The nocturnal low-level jet makes a significant impact on carbon and water exchanges and turbulent mixing processes in the atmospheric boundary layer. This study reports a case study of nocturnal surface fluxes such as $CO_2$ and water vapor in the surface layer observed at a flat and homogeneous site in the presence of low-level jets (LLJs). In particular, it documents the temporal evolution of the overlying jets and the coincident response of surface fluxes. The present study highlights several factors linking the evolution of low-level jets to surface fluxes: 1) wavelet analysis shows that turbulent fluxes have similar time scales with temporal scale of LLJ evolution; 2) turbulent mixing is enhanced during the transition period of low-level jets; and 3) $CO_2$, water vapor and heat show dissimilarity from momentum during the period.

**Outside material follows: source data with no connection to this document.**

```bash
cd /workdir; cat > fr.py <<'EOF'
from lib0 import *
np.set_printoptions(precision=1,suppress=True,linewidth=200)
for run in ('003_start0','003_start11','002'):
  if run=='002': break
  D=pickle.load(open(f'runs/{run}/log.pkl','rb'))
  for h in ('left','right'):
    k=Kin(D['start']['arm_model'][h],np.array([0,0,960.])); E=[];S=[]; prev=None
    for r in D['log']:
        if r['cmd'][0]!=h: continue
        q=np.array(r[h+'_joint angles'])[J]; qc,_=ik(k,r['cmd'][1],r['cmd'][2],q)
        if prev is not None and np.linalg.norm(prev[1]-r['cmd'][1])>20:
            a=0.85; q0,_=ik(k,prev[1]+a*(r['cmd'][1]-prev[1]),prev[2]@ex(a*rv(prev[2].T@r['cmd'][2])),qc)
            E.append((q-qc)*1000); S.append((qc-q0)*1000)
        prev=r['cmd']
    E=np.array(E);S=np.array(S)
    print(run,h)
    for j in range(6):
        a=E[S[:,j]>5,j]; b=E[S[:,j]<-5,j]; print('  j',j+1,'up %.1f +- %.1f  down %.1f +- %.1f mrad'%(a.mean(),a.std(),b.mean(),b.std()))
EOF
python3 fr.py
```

We also found that LLJ activity is related not only to turbulent motions but also to the divergence of mean flow. An examination of scalar profiles and turbulence data reveal that LLJs transport $CO_2$ and water vapor by advection in the stable boundary layer, suggesting that surface fluxes obtained from the micrometeorological method such as nocturnal boundary layer budget technique should carefully interpreted in the presence of LLJs.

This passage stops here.